Ökumene

Wenn wir in Niederaltaich das Wort Ökumene – in seiner wörtlichen Urbedeutung von "Zuhause" – ins Zentrum unserer Ausrichtung stellen, sehen wir darin eine Aufgabe in vielfältigen Bereichen.

In Niederaltaich leben römische und byzantinische Mönche in einer Gemeinschaft
An Ostern feiern viele Gäste die Gottesdienste mit den Mönchen
Vortrag bei der Ökumenischen Einkehrzeit

Ökumene heißt für uns als erstes, innerhalb unserer Gemeinschaft ökumenisch zu leben, in aller Verschiedenheit einander anzunehmen und gemeinsam – jeder an seinem Platz – sich zu mühen um die Verherrlichung Gottes in seiner Schöpfung. Vor allem unsere Sorge für die Schönheit der liturgischen Feier soll uns ein Maßstab dafür sein, "ob wir wahrhaft Gott suchen und Eifer haben für den Gottesdienst", wie der heilige Benedikt es von uns verlangt (Benediktusregel 58,7).
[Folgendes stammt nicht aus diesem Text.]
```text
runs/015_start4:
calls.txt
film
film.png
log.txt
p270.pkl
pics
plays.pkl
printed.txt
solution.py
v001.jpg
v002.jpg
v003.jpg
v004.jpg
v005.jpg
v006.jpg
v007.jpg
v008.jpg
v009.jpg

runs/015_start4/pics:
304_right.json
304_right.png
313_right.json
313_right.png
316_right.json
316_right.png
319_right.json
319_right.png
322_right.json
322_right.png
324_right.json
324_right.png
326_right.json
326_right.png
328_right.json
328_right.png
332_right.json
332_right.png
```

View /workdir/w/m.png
Ökumene als Aufgabe wird bei uns besonders deutlich im Miteinander zweier liturgischer Traditionen, des römischen und byzantinischen Ritus. Dies ist ein sichtbares Zeichen dafür, dass sich das Geheimnis der Kirche nicht in der je eigenen Tradition erschöpft, dass es vielmehr im geistlichen Leben unterschiedliche aber oft sich ergänzende oder einander befruchtende Wege gibt. Zur Arbeit unseres Ökumenischen Institutes gehört es wesentlich, ein Gespür für das vielfältige Wirken des Heiligen Geistes im Leben der Kirchen zu vermitteln.
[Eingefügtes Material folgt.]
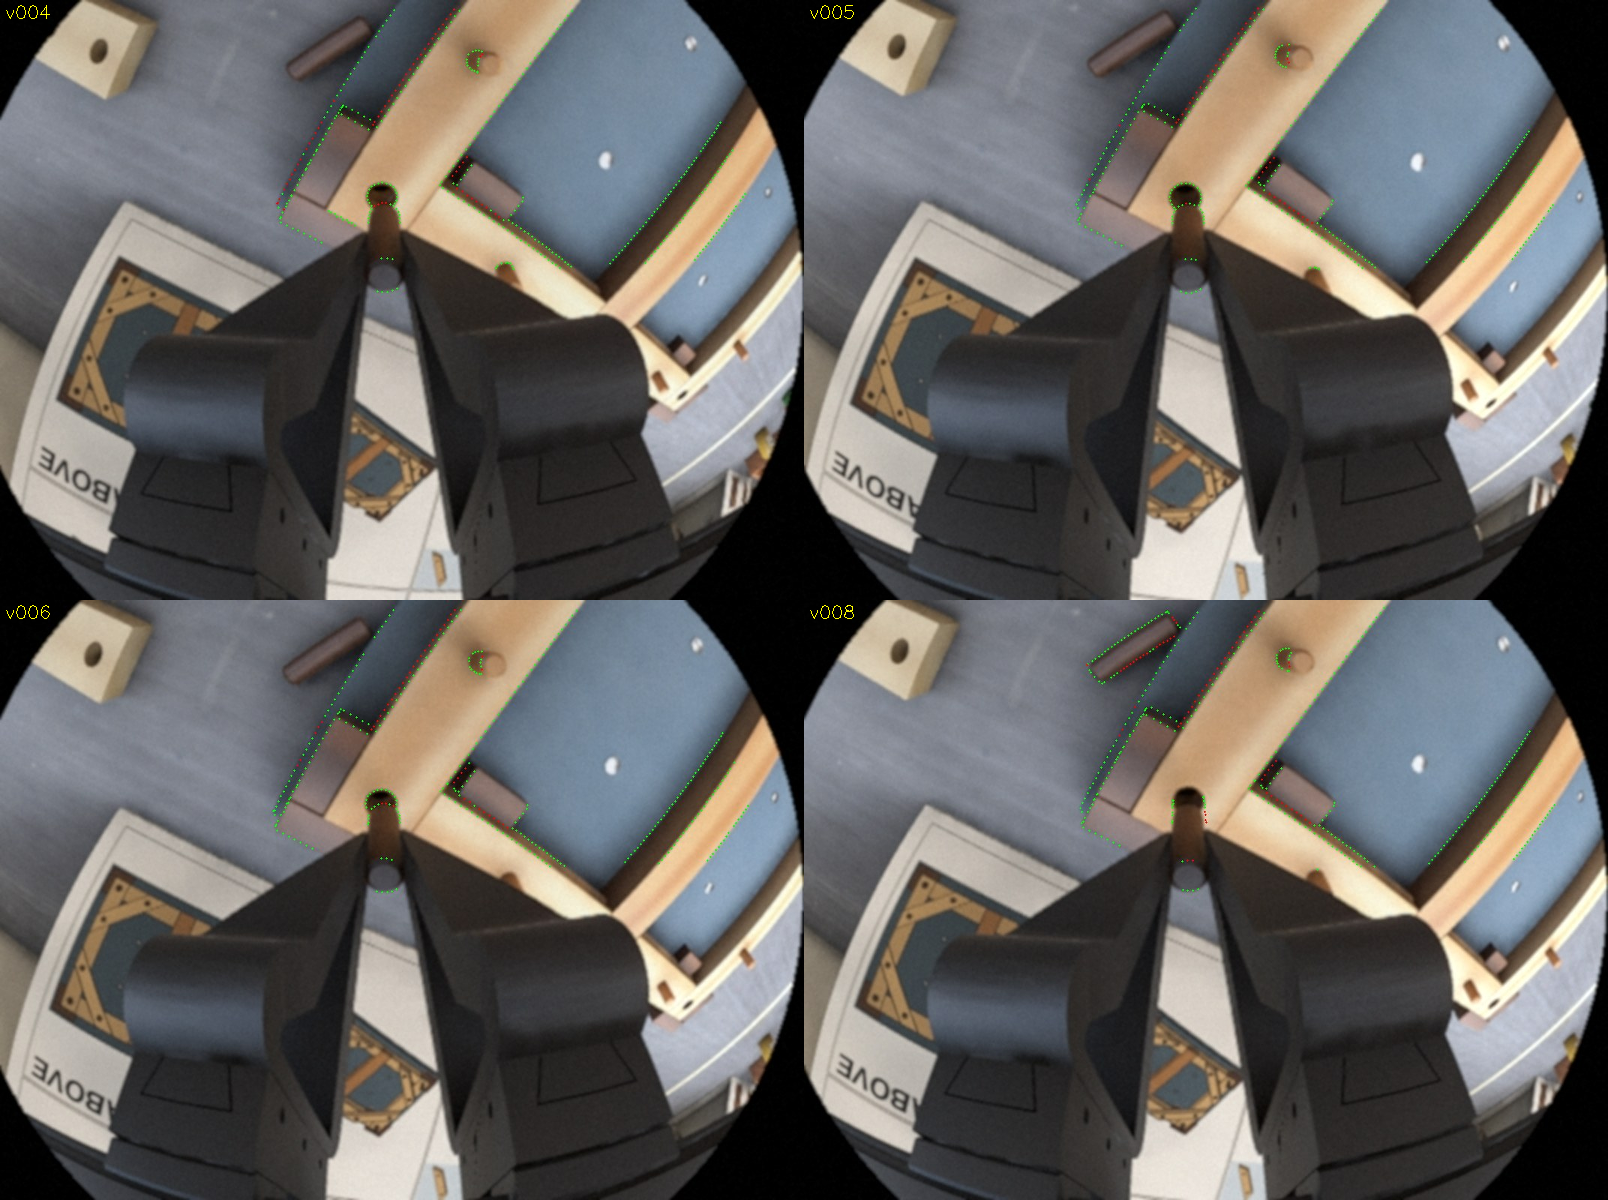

Ökumene als Aufgabe heißt für uns schließlich, unser Haus zu öffnen, um Menschen die Möglichkeit zu geben, Kirche auch als ihr Zuhause zu erfahren: den vielen Gästen, die zu uns kommen, um bei uns abseits ihres Alltags für einige Zeit geistliche Gemeinschaft zu erfahren und mit uns zu beten und zu meditieren an den großen Feiern des Kirchenjahres, in den Kursen "Kloster auf Zeit", in der Oblatengemeinschaft, in Einkehrzeiten oder als Einzelgäste.

Dabei sehen wir auch unsere besondere Verantwortung gegenüber den Schülern und Lehrern unseres Gymnasiums, gegenüber unseren Mitarbeitern in den verschiedenen Betrieben sowie gegenüber den uns anvertrauten Pfarrgemeinden.